Contudo, como tal não acontece, partindo do pressuposto de que não interessará agitar as águas turvas onde se movem interesses altamente tóxicos, o panorama torna-se um pouco assustador, porque a impressão que resulta é a de que o país está a saque. Para quem tem a memória curta, lembro que um ex-Primeiro-Ministros e alguns ex-Ministros, ex-Secretários de Estado, directores-gerais, oficiais generais, magistrados, dirigentes intermédios, autarcas, etc, estão a contas com a Justiça, não por irem à missa todos os dias, mas por fortes suspeitas de corrupção, tendo já havido algumas condenações no passado. Isto é o que pertence ao conhecimento público, mas, face ao histórico, não duvido que haja outras situações ainda por detectar. Trata-se, com efeito, de uma procissão silenciosa e gananciosa na busca do dinheiro fácil, em patamares elevados da administração do Estado, que causa revolta ao cidadão comum e envergonha o país. Veja-se que até o museu da Presidência da República foi alvo do apetite devorador de um seu director!… Nada escapa!

Estes casos reais fazem admitir que, com a entrada dos biliões de euros vindos da União Europeia, destinados a retirar o país da crise, muito desse dinheiro irá parar a bolsos indevidos. Exemplos não faltam, sempre que há muito dinheiro a rolar; foi assim com os retornados após o 25 de Abril de 1974, foi assim com a formação profissional, tem sido assim com os dinheiros vindos de Bruxelas. Acredito, no entanto, que a Justiça – em que confio plenamente – está atenta, cumprirá a sua função e, oportunamente, dará a conhecer outros resultados do seu trabalho. Cabe aqui enaltecer o profissionalismo e a competência da Polícia Judiciária, que, sem dúvida, se apresenta como uma das melhores polícias de investigação criminal do mundo.
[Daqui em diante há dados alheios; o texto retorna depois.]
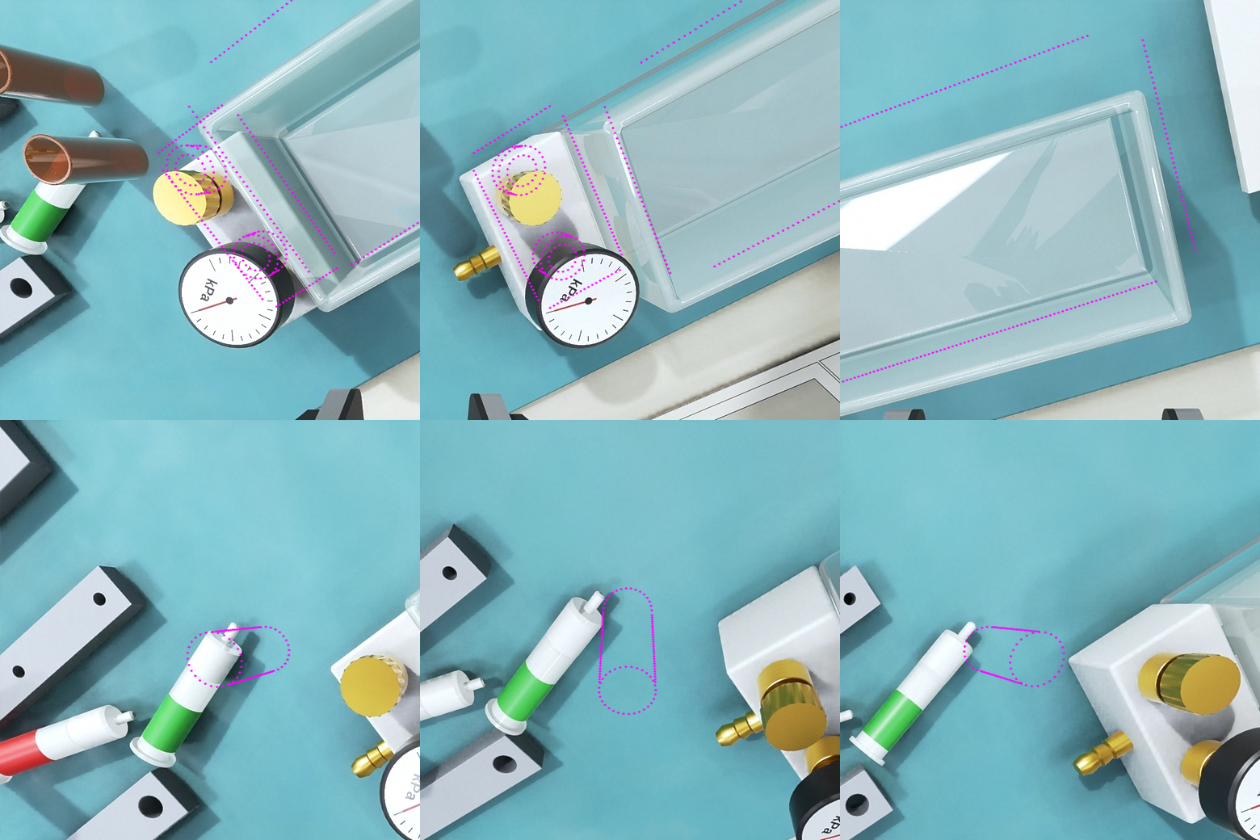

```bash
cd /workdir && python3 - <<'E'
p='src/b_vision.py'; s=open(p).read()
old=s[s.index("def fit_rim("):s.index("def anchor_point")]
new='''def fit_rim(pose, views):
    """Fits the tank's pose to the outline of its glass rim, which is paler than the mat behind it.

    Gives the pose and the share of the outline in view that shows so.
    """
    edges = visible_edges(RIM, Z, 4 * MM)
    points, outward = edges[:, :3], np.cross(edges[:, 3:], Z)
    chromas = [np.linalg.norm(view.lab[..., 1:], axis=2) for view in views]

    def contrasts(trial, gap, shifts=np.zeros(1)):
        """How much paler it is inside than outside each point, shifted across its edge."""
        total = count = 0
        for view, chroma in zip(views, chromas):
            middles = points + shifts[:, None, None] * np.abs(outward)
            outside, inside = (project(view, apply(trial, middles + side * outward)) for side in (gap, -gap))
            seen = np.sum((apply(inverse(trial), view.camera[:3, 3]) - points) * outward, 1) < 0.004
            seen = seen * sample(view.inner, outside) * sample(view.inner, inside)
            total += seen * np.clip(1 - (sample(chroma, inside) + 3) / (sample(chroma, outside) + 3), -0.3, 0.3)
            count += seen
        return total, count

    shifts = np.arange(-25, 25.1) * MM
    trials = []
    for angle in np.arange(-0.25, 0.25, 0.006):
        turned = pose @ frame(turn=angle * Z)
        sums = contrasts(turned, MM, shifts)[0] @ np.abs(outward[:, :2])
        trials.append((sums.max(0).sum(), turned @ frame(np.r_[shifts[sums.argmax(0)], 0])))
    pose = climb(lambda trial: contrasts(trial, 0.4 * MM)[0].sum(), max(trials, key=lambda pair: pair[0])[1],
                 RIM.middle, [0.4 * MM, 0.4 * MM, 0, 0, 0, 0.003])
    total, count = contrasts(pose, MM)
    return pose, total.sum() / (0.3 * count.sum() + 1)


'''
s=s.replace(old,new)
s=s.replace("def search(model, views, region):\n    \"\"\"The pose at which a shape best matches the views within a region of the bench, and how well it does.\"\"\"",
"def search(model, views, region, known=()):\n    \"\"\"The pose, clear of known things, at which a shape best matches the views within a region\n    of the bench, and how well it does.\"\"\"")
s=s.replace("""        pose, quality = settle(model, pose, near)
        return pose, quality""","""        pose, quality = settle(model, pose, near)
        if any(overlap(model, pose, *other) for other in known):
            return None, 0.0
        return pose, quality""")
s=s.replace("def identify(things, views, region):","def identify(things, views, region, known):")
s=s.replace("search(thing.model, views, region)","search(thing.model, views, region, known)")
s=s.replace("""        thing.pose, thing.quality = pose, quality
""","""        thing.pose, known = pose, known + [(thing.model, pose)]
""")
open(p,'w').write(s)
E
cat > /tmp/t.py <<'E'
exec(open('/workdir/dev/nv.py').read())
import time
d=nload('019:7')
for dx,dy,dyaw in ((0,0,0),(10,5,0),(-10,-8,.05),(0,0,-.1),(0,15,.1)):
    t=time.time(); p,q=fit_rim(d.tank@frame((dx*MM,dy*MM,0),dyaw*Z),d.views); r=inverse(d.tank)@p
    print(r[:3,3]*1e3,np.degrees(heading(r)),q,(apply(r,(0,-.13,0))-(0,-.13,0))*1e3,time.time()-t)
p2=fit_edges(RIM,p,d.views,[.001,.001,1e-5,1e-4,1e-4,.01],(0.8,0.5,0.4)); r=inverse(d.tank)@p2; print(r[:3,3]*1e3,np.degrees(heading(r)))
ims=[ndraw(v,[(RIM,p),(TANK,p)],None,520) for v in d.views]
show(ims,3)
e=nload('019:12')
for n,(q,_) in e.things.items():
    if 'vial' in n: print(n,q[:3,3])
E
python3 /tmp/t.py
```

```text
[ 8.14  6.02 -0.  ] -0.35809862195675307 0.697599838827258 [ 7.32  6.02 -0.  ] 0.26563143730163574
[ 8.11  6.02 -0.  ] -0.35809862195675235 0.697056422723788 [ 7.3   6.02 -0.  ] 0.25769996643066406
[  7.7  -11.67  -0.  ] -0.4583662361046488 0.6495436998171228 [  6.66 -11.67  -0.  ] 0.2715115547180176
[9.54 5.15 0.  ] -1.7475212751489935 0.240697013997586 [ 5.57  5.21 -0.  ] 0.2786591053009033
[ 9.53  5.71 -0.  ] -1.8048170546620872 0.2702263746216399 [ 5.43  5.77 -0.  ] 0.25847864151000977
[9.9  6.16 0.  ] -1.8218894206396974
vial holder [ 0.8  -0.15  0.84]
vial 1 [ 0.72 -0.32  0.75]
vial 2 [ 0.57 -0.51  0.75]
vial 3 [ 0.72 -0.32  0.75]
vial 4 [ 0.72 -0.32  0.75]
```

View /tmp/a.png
E por falar em União Europeia, não posso deixar passar em claro a detenção de uma vice-presidente do Parlamento Europeu (PE), de nacionalidade grega, por também ser altamente suspeita de ter bebido o mel da corrupção, o que originou não só o seu afastamento do lugar que ocupava, como também a sua detenção, lançando uma grande nódoa sobre as Instituições europeias que se julgavam imunes e insuspeitas, mas que afinal não o são. Poderá mesmo ser a ponta do iceberg e acredito que, se a investigação puxar o fio à meada, outras vergonhas se irão descobrir. Sendo o PE a Instituição onde estão representados todos os povos da União, não há dúvida que este caso nos enche de vergonha, reforçando a necessidade de todos os candidatos a deputados passarem pelo crivo de uma investigação prévia e de testes de personalidade. É urgente um processo de higienização nas águas turvas que nos cercam.